Vikram Banerjee

Personal information
- Born: 20 March 1984 (age 42) Bradford, Yorkshire, England
- Height: 6 ft 0 in (1.83 m)
- Batting: Left-handed
- Bowling: Slow left-arm orthodox
- Role: Bowler

Domestic team information
- 2004: Cambridge University
- 2006–2011: Gloucestershire
- 2011–2012: Buckinghamshire

Career statistics
| Competition | FC | LA | T20 |
| Matches | 43 | 13 | 15 |
| Runs scored | 438 | 12 | 9 |
| Batting average | 9.73 | 4.00 | 9.00 |
| 100s/50s | 0/0 | 0/0 | 0/0 |
| Top score | 35 | 6 | 5* |
| Balls bowled | 7,911 | 618 | 330 |
| Wickets | 97 | 19 | 13 |
| Bowling average | 46.29 | 25.42 | 33.61 |
| 5 wickets in innings | 2 | 0 | 0 |
| 10 wickets in match | 0 | 0 | 0 |
| Best bowling | 5/74 | 3/47 | 2/30 |
| Catches/stumpings | 9/– | 5/– | 5/– |
- Source: ESPNcricinfo, 2 August 2025

= Vikram Banerjee =

English cricketer and cricket executive (born 1984)

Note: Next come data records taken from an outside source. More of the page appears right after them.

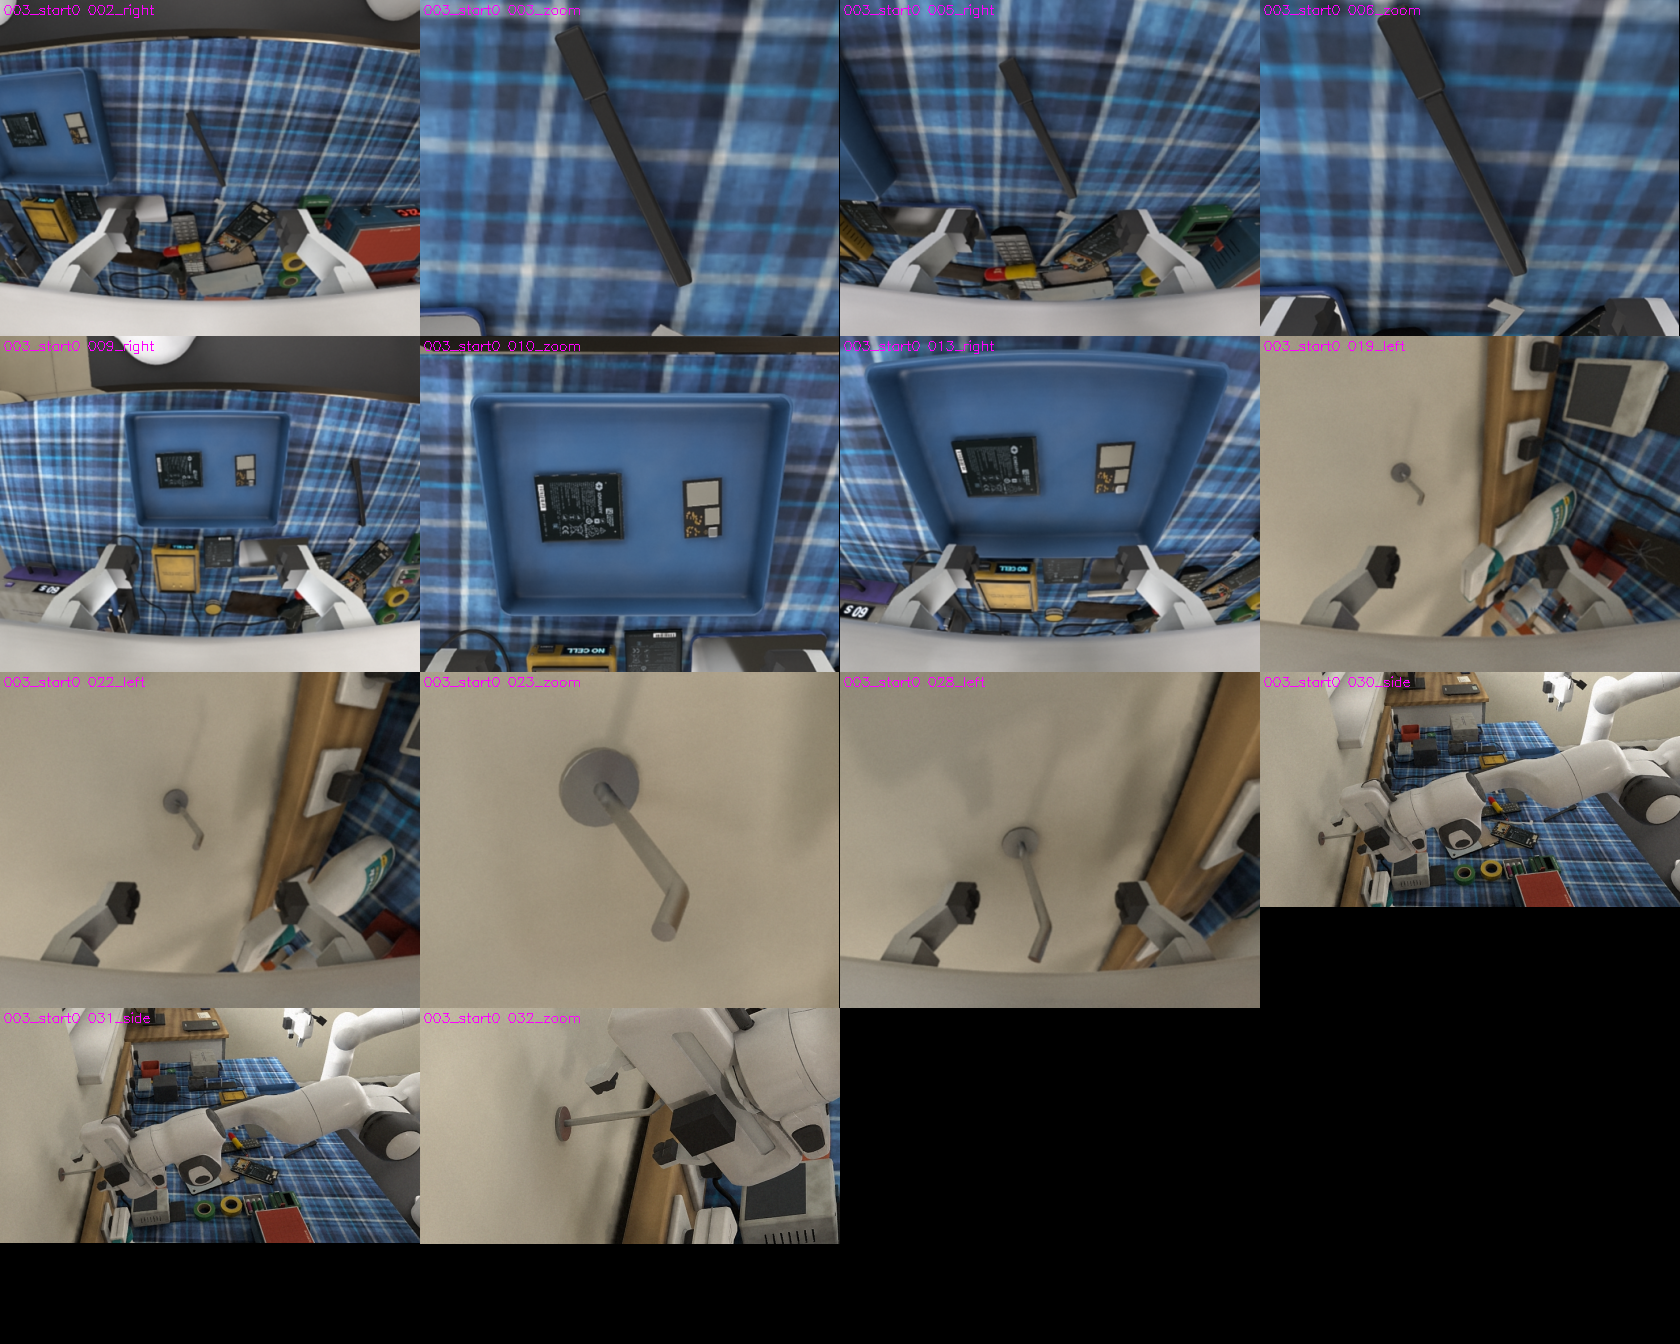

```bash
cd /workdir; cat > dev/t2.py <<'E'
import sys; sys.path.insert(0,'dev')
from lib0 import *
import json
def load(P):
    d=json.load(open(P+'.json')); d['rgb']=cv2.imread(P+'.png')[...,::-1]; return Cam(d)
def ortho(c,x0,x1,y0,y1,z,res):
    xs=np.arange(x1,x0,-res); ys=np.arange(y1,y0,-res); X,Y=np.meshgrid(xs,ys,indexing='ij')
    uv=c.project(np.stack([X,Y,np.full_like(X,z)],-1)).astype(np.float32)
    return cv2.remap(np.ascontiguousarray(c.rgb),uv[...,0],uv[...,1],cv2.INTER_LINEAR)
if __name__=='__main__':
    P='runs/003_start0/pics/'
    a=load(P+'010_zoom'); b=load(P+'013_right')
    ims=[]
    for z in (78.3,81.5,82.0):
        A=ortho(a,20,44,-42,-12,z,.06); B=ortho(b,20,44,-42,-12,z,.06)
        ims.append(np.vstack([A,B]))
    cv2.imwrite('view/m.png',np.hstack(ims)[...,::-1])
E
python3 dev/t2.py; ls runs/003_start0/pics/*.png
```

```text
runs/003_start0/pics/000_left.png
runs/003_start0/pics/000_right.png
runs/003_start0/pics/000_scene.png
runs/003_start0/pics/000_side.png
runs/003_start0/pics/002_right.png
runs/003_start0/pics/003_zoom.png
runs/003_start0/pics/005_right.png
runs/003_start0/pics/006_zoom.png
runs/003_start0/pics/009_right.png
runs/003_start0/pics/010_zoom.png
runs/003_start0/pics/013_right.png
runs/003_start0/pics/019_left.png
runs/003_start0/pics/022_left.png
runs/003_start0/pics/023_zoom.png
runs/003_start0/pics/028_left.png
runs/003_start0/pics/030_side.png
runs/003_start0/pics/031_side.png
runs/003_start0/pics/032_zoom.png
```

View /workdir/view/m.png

Vikram Banerjee (born 20 March 1984) is an English former cricketer and cricket executive. A slow left-arm orthodox bowler, he played first-class and limited-overs cricket primarily for Gloucestershire between 2006 and 2011, having previously represented Cambridge University. After retiring from professional cricket, Banerjee joined the England and Wales Cricket Board (ECB) in 2017, where he has held several senior roles including Head of Strategy and Director of Business Operations. He led initiatives to increase diversity and private investment in English cricket. In 2025, he was appointed managing director of The Hundred, overseeing the competition's commercial development and long-term strategy.

==Background==
Vikram Banerjee was born on 20 March 1984 in Bradford, Yorkshire. He studied at King Edward's School, Birmingham and Downing College, Cambridge. During his teenage years, he represented Warwickshire at age-group level.

==Professional playing career==
Banerjee made his first-class debut for Cambridge University in the annual University Match against Oxford University at Oxford in June 2004.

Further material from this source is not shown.